Many modern people have a very limited view of history. They can only see or think about five or ten years into the past. They see history as boring and they think of the ancients as ignorant and backward. This was actually not true. What the ancients lacked was the modern accumulation of facts. An ancient Israelite would have been very puzzled and culture-shocked to have been dumped into the modern world, but he or she could have eventually learned to drive a car or to cook on a stove or to use a cellphone.
The
ancients were just as intelligent as we are but the accumulation of scientific
facts had not yet reached a critical point. Human knowledge took centuries to
double, fact by fact. As knowledge accumulated, the rate of accumulation began
to speed up. Every answer exposes a new question.

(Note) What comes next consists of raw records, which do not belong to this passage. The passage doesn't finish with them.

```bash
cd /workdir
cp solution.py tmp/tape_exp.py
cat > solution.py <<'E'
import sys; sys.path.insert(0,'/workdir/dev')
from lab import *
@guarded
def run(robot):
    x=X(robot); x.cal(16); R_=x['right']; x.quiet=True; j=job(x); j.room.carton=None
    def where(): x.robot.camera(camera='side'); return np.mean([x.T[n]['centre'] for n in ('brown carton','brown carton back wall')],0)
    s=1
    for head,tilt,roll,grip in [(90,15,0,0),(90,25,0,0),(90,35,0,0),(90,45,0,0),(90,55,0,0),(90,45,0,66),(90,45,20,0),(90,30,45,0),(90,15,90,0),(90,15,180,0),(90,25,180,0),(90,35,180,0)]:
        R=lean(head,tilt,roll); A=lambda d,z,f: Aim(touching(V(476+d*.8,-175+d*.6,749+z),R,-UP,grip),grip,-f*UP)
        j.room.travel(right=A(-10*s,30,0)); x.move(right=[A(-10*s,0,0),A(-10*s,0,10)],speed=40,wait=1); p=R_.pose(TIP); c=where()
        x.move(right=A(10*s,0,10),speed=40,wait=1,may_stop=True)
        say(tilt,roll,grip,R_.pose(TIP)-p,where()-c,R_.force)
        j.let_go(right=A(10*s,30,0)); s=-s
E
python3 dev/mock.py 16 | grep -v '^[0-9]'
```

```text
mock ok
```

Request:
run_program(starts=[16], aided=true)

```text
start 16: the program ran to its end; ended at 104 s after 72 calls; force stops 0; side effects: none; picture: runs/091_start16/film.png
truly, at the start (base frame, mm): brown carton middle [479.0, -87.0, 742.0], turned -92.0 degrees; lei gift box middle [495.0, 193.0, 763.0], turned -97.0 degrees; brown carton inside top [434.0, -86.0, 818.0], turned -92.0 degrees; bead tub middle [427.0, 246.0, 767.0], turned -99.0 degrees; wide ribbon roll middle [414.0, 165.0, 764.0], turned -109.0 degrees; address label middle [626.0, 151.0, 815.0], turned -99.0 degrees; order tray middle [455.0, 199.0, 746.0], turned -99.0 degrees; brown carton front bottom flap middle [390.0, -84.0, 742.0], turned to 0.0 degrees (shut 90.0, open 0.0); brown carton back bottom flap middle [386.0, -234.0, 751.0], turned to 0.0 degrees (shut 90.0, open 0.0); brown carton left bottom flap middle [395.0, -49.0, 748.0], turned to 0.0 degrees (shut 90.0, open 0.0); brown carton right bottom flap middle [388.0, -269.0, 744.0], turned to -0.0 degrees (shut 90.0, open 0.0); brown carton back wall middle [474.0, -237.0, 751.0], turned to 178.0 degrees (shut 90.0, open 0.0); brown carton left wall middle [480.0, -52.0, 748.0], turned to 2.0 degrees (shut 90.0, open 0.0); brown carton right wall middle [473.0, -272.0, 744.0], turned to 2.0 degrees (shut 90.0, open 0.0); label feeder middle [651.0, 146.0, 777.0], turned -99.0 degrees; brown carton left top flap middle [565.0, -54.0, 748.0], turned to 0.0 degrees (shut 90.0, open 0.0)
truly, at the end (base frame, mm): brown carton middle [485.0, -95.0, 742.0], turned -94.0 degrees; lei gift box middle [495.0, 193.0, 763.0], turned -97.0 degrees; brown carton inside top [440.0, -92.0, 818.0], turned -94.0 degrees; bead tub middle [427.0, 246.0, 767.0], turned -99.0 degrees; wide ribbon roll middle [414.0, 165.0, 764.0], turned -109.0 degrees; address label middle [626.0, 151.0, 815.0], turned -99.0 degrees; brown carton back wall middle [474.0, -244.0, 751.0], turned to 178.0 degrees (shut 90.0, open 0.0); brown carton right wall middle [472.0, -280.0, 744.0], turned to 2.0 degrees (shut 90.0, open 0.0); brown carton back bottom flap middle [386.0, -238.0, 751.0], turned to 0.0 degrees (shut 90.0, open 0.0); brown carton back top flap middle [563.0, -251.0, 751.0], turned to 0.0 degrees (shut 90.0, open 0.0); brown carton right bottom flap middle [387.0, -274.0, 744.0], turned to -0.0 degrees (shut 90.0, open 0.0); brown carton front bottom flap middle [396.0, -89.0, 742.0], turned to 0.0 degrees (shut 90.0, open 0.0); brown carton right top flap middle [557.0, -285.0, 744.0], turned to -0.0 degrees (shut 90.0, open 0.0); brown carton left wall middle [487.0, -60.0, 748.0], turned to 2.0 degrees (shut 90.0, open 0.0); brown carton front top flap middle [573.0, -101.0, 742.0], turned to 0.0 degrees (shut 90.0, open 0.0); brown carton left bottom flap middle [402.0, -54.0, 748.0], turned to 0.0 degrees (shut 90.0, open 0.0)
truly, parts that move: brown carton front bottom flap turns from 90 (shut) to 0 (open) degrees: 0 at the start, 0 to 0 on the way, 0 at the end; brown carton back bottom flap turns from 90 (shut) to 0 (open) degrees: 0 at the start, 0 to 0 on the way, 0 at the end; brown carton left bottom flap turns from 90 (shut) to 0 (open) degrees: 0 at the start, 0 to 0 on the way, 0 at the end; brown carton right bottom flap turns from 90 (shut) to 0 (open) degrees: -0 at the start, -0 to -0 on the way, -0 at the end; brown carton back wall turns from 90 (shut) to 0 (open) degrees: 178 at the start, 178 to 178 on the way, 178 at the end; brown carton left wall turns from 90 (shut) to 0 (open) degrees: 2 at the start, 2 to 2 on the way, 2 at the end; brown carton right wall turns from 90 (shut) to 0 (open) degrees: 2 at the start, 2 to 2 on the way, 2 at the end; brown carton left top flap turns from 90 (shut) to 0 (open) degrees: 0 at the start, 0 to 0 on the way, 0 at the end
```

Buckminster Fuller spoke of
the Knowledge Doubling Curve which was relatively flat for centuries, then
began a slow climb, and then went into an explosive upward thrust.
By the end
of the 19th Century, knowledge was doubling once per century. By
about 1945, the rate of doubling was about every 25 years. By 1982, the rate
was about every 12-13 months. By 2020, the doubling was occurring about every
12 hours. With at least 50,000,000,000 devices now operating and with the rise
of artificial intelligence, the rate may now be in minutes.
Ca 290
BC/BCE:
Aristarchus of Samos says that the Earth orbits the sun.
3rd
cent BC (300-201):
The Greek physician and anatomist, Erasistratus, specialized in the study of
the human circulatory and nervous systems. He differentiated between sensory
and motor nerves, distinguished between the cerebrum and the cerebellum, and
traced arteries and veins back to the heart. He was invented a type of
catheter.
Ca 300 BC: The Mayans develop advanced
mathematics and an accurate Calendar.
Ca 300
BC: Euclid, a Greek
mathematician, expounds his geometrical theories of plane geometry, solid
geometry, optics, optical perspective, and proportion.
Ca 340
BC/BCE: The
Macedonians utilize catapults as weapons.